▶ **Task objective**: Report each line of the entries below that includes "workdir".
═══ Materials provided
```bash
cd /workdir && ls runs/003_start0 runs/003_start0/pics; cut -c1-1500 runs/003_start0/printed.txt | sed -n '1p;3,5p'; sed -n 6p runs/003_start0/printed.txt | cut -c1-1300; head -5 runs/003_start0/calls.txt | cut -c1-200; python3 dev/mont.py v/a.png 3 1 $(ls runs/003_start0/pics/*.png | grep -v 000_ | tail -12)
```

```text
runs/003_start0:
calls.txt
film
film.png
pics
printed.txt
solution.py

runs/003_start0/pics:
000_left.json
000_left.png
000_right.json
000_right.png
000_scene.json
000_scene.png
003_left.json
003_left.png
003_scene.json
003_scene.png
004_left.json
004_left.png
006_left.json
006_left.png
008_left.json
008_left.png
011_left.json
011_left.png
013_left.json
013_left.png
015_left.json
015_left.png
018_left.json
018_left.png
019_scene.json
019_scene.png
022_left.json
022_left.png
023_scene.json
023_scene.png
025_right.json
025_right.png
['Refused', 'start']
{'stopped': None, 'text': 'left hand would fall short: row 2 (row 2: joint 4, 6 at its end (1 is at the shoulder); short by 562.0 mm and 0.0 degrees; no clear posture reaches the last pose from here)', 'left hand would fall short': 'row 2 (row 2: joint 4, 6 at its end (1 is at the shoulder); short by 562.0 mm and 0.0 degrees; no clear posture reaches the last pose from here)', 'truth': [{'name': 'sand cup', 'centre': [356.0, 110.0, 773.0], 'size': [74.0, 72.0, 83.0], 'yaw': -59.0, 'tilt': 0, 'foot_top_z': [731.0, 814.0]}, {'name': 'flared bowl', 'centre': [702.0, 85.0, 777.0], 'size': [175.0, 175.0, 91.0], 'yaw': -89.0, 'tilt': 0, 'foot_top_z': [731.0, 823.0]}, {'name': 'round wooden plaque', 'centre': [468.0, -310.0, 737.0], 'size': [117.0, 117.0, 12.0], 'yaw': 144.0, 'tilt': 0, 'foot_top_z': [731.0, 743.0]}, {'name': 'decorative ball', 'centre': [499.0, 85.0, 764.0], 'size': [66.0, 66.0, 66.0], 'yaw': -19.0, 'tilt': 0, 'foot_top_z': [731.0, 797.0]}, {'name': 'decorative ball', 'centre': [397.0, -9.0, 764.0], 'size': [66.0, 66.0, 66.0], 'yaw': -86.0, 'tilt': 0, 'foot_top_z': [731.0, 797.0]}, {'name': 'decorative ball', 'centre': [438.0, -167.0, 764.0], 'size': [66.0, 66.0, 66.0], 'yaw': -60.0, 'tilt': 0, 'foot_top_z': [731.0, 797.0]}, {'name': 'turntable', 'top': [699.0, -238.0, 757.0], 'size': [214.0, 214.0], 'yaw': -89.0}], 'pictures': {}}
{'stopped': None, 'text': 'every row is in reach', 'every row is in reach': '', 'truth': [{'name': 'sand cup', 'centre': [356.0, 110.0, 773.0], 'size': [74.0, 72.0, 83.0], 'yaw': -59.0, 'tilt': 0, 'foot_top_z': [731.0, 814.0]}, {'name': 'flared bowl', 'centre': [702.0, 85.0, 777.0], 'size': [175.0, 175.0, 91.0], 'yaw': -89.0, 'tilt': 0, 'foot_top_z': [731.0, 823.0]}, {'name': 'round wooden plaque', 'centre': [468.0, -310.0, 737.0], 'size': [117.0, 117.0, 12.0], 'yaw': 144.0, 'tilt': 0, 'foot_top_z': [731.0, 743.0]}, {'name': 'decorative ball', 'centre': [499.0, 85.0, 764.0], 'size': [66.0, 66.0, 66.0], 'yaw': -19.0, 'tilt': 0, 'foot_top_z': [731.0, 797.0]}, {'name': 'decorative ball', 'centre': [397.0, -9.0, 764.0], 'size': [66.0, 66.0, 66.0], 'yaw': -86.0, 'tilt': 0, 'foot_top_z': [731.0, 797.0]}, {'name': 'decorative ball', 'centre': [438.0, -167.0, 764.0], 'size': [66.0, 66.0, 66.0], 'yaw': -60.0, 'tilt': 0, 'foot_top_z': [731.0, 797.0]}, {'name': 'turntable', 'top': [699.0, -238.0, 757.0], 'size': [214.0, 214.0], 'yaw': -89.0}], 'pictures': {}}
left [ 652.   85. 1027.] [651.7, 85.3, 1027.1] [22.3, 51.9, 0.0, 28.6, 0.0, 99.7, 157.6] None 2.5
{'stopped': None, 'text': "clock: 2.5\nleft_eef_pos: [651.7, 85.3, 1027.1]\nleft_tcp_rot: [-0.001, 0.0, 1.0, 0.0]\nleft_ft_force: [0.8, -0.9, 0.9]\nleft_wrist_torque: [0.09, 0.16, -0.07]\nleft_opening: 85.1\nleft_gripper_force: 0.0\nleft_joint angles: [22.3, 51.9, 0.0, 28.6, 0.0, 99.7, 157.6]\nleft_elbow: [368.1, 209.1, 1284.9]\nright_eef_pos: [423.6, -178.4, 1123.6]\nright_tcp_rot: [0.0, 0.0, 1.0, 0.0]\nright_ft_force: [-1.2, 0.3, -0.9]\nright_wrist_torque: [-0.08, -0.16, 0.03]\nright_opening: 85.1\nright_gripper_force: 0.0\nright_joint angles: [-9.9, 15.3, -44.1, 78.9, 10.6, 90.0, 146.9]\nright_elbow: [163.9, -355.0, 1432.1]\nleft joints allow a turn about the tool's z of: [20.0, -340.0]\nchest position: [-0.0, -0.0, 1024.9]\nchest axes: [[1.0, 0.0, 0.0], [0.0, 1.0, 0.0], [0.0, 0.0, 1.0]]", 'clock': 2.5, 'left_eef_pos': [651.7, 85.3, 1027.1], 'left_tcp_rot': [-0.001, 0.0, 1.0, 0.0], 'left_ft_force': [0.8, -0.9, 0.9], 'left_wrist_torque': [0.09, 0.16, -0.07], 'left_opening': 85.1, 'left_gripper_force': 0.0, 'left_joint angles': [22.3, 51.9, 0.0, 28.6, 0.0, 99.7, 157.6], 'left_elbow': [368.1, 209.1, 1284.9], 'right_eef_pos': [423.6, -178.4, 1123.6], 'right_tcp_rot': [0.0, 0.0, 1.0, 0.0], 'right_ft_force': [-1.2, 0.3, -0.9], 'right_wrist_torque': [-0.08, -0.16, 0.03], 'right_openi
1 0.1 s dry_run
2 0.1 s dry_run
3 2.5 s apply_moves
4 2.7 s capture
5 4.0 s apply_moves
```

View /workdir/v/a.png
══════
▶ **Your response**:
cd /workdir && ls runs/003_start0 runs/003_start0/pics; cut -c1-1500 runs/003_start0/printed.txt | sed -n '1p;3,5p'; sed -n 6p runs/003_start0/printed.txt | cut -c1-1300; head -5 runs/003_start0/calls.txt | cut -c1-200; python3 dev/mont.py v/a.png 3 1 $(ls runs/003_start0/pics/*.png | grep -v 000_ | tail -12)
View /workdir/v/a.png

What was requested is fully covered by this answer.